MORE: http://web.mit.edu/newsoffice/2009/robotic-garden-0318.html
PHOTO AVAILABLE
NEW GREENHOUSE GAS
A gas used for fumigation has the potential to contribute
significantly to future greenhouse warming, but because its production
has not yet reached high levels there is still time to nip this
potential contributor in the bud, according to an international team
of researchers. Scientists at MIT, the Scripps Institution of
Oceanography in San Diego and other institutions report the results of
their study of the gas, sulfuryl fluoride, in the Journal of
Geophysical Research. The researchers have measured the levels of the
gas in the atmosphere, and determined its emissions and lifetime to
help gauge its potential future effects on climate. Sulfuryl fluoride
was introduced as a replacement for methyl bromide, a widely used
fumigant that is being phased out under the Montreal Protocol because
of its ozone-destroying chemistry. Methyl bromide has been widely used
for insect control in grain-storage facilities, and in intensive
agriculture in arid lands where drip irrigation is combined with
covering of the land with plastic sheets to control evaporation. “Such
fumigants are very important for controlling pests in the agricultural
and building sectors,” says Professor Ron Prinn, director of MIT’s
Center for Global Change Science and a co-author on the new paper. But
with methyl bromide being phased out, “industry had to find
alternatives, so sulfuryl fluoride has evolved to fill the role,” he
says. Until the new work, nobody knew accurately how long the gas
would last in the atmosphere after it leaked out of buildings or grain
silos. “Our analysis has shown that the lifetime is about 36 years, or
eight times greater than previously thought, with the ocean being its
dominant sink,” Prinn says.
MORE: http://web.mit.edu/newsoffice/2009/prinn-greenhouse-tt0311.html
PHOTO AVAILABLE
DRUG DELIVERY GEL
MIT researchers have demonstrated that a gel composed of small, woven
protein fragments can successfully carry and release proteins of
different sizes, potentially enabling delivery of drugs such as
insulin and trastuzumab (Herceptin). Furthermore, the researchers can
control the rate of release by changing the density of the gel,
allowing for continuous drug delivery over a specific period of time.

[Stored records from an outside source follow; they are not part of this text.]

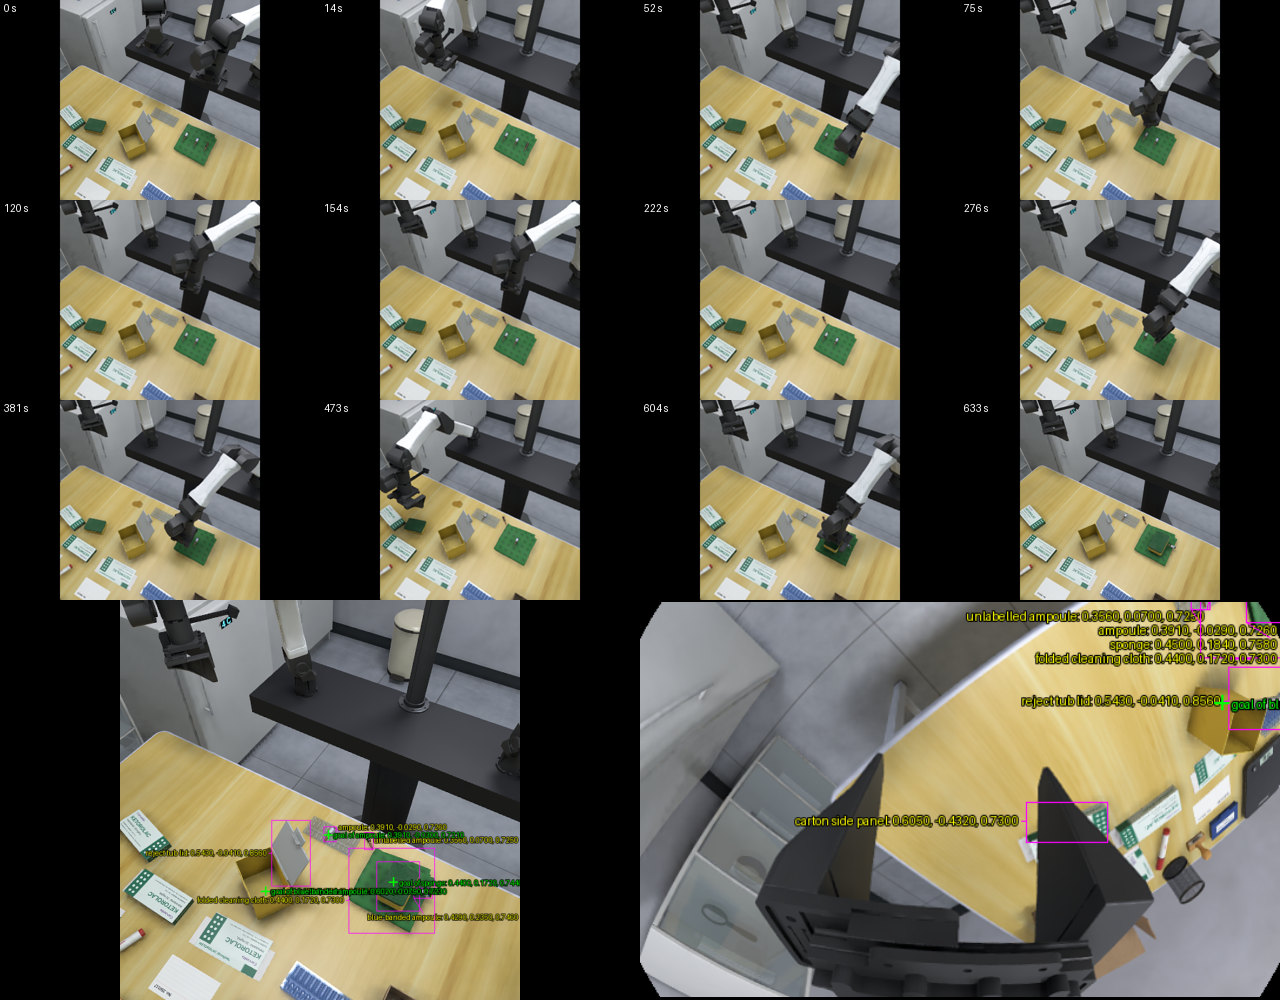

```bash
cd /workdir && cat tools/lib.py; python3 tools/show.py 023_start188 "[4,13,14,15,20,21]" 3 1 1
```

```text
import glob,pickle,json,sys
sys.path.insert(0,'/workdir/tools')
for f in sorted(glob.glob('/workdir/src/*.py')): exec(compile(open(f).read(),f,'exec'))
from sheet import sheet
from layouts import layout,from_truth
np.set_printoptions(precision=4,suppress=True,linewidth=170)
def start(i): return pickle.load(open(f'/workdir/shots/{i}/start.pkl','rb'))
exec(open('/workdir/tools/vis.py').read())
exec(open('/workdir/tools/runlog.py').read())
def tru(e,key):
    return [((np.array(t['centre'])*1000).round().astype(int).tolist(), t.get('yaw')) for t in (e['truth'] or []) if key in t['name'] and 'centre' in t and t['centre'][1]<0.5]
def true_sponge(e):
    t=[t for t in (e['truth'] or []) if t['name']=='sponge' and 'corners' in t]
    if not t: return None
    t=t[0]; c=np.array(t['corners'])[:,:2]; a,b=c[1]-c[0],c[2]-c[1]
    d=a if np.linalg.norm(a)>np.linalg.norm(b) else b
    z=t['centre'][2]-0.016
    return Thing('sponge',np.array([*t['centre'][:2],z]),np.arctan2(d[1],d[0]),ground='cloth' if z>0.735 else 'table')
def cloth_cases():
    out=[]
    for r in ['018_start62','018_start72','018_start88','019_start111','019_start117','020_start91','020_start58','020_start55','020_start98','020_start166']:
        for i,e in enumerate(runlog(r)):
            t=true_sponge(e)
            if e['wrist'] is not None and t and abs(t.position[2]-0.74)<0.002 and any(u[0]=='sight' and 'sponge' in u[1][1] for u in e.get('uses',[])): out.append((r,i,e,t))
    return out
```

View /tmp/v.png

The team, led by Shuguang Zhang, associate director of MIT’s Center
for Biomedical Engineering, reports its findings in the Proceedings of
the National Academy of Sciences. The gel, known as a “nanofiber
hydrogel scaffold,” enables, over hours, days or even months, a
gradual release of the proteins from the gel, and the gel itself is
eventually broken down into harmless amino acids — the building blocks
of proteins. Traditional drug delivery systems are based on either
synthetic polymer materials, which may contain residual chemicals and
other cross-linking agents that are toxic for humans, or animal-
derived collagen, which may contain residual growth and/or viruses
from animal tissues. Peptide hydrogels are ideally suited for drug
delivery as they are pure, easy to design and use, non-toxic, non-
immunogenic, bio-absorbable, and can be locally applied to a
particular tissue. The research was funded in part by the NIH and the
HighQ Foundation.
MORE: http://web.mit.edu/newsoffice/2009/drug-delivery-0309.html
PHOTO AVAILABLE
CLIMATE CHANGE & THE POOR
A rising tide is said to lift all boats. Rising global temperatures,
however, may lead to increased disparities between rich and poor
countries, according to a recent MIT economic analysis of the impact
of climate change on growth. After examining worldwide climate and
economic data from 1950 to 2003, Benjamin A. Olken, associate
professor in the Department of Economics, concludes that a 1 degree
Celsius rise in temperature in a given year reduces economic growth by
an average of 1.1 percentage points in the world’s poor countries but
has no measurable effect in rich countries. Olken says his research
suggests higher temperatures will be disproportionately bad for the
economic growth of poor countries compared to rich countries. The
precise reasons why higher temperatures lower economic output are
likely to be complex, but Olken’s results suggest the importance of
temperature's impact on agricultural output. His data also provide
evidence for a relationship between temperature and industrial output,
investment, research productivity and political stability. “The
potential impacts of an increase in temperature on poor countries are
much larger than existing estimates have suggested,” Olken says.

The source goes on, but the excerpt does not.